I was haunted by the idea of freedom at Blackpool, because I felt torn by what I saw and heard. I, too, had grown up with the Anglophile myths, and there was enough truth under the layers of anxious nostalgia for it to be disturbing. It was easy to feel superior to the young men in their pin-striped suits, roaring about the awakening British lion, or the mediocre politicians invoking the beaches of Normandy. These were very unpleasant people, with some very unpleasant ideas. But it was as if a much-admired phantom had come to life as a monster. The Englishman fighting for his freedom had turned into a spitting xenophobe. And yet I couldn’t shake the feeling that the monster may be right, or was at least asking the right questions.

National sovereignty in modern British history has been based on the idea of government by consent. The British electoral system may not be the fairest or most democratic in Europe. Its judicial system may be flawed. The clubbiness of its institutions may be archaic and in urgent need of reform. But people know whom to criticize, and whom to vote for. The British version of capitalism may be harsher than the French or the German, and the gap between rich and poor more pronounced.

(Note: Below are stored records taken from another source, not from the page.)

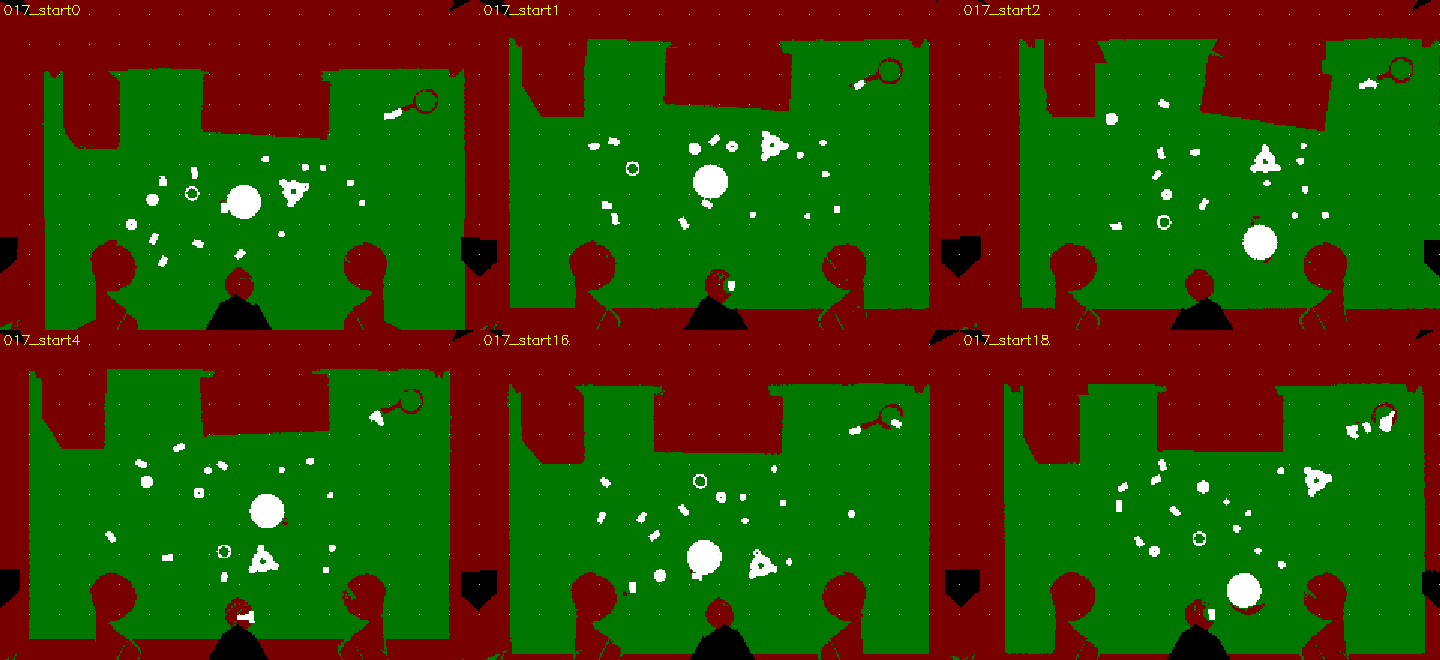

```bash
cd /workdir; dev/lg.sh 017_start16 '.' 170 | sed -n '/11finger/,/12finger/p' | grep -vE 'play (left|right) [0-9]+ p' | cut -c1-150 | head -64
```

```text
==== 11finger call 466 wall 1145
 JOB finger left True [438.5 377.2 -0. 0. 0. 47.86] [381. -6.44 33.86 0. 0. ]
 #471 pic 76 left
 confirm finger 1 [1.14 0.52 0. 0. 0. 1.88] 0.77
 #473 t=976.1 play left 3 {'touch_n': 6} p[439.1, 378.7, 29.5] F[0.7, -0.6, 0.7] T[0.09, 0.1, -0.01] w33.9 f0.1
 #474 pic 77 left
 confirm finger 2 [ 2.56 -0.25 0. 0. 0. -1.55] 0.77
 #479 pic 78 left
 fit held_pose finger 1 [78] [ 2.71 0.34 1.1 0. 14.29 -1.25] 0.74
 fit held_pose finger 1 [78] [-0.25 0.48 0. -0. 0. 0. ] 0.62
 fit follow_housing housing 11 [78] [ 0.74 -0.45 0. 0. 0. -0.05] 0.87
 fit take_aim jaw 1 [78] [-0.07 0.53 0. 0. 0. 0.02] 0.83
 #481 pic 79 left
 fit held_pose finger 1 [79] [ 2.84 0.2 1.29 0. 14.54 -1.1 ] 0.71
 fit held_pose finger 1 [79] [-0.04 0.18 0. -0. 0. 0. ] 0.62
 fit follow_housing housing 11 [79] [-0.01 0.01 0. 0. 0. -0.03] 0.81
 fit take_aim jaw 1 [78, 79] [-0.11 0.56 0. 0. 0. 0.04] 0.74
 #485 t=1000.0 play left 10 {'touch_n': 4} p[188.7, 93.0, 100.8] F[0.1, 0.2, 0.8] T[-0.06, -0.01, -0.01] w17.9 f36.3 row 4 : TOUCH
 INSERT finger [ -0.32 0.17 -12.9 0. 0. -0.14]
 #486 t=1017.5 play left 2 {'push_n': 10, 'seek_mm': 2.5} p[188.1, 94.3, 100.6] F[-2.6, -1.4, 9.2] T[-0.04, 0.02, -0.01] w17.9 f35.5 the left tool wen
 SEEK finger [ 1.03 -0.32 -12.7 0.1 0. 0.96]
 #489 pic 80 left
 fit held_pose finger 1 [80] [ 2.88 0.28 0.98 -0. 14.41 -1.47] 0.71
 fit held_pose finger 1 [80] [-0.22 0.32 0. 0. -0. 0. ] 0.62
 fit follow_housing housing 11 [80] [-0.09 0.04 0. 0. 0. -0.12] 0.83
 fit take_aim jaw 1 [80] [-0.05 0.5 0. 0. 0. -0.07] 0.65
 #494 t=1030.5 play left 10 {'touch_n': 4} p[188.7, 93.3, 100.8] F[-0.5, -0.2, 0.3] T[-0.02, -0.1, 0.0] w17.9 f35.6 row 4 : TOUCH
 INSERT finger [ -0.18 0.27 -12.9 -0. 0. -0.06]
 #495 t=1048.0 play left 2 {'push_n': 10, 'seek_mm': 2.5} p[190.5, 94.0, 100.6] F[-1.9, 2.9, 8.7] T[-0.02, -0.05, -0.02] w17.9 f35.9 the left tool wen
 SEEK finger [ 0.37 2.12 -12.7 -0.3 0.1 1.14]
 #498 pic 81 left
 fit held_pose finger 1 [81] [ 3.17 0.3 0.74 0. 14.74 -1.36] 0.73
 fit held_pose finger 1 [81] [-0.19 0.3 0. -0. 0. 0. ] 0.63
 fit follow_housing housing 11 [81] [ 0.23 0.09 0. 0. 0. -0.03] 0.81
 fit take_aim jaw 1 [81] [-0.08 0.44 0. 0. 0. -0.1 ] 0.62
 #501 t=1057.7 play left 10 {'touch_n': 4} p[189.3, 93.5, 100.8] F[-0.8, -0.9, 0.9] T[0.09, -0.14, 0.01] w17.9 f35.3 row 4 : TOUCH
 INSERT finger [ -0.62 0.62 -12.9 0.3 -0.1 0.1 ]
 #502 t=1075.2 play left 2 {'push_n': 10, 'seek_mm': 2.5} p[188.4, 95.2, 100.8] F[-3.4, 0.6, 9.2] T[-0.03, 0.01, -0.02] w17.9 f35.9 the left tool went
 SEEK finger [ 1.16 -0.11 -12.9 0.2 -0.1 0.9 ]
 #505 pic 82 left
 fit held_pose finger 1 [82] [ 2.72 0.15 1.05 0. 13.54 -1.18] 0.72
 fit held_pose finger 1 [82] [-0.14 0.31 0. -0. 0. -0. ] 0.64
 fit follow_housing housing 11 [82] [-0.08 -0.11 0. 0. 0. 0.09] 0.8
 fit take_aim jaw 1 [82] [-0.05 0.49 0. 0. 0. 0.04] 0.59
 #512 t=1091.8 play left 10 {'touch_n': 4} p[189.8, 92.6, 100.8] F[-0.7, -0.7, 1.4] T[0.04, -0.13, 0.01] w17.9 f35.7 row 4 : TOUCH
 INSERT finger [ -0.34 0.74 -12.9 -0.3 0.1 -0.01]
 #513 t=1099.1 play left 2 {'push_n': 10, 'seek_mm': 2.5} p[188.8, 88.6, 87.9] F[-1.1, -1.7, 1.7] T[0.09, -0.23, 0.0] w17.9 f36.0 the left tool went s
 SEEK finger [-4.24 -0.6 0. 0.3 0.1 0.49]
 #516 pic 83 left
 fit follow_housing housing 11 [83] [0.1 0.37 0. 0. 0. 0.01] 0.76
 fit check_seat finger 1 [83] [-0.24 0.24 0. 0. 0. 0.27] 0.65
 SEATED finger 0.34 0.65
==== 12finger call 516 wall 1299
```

But if this means less official interference, most people are prepared to put up with it. “Europe” has not been driven so far by ideas
of democracy, individual freedom, or liberalism, but by economic efficiency, old European dreams of Continental unity, and an older generation’s fear of war.

The United Kingdom might well go the way of Bavaria, once a liberal and enlightened monarchy. The slow demise of the nation-state, if it is to happen, would be a melancholy spectacle, especially in Britain, for of all European countries, Britain has most to lose. The idea of Britain, after all, is a political one. The United Kingdom is not defined by a race, a culture, or a religion, but by laws and institutions, which have worked reasonably well to safeguard individual liberties. The idea of the French Republic is political too. But it is a Jacobin idea, stressing the will of the people, expressed by a strong state. Inevitably, as time passes, political institutions are encrusted with popular feeling. Loyalty to the nation is not a wholly rational thing. By any rational yardstick, much is wrong with British institutions, but transferring too much of their political authority to pan-European councils and commissions is to take the politics out of the British identity. And then you are left with nothing but bruised popular feelings. At best, this ends in displays of loud, pin-striped suits or camp,
Speccie
-style nostalgia. At worst it will explode in angry chauvinism. Both were in evidence at Blackpool.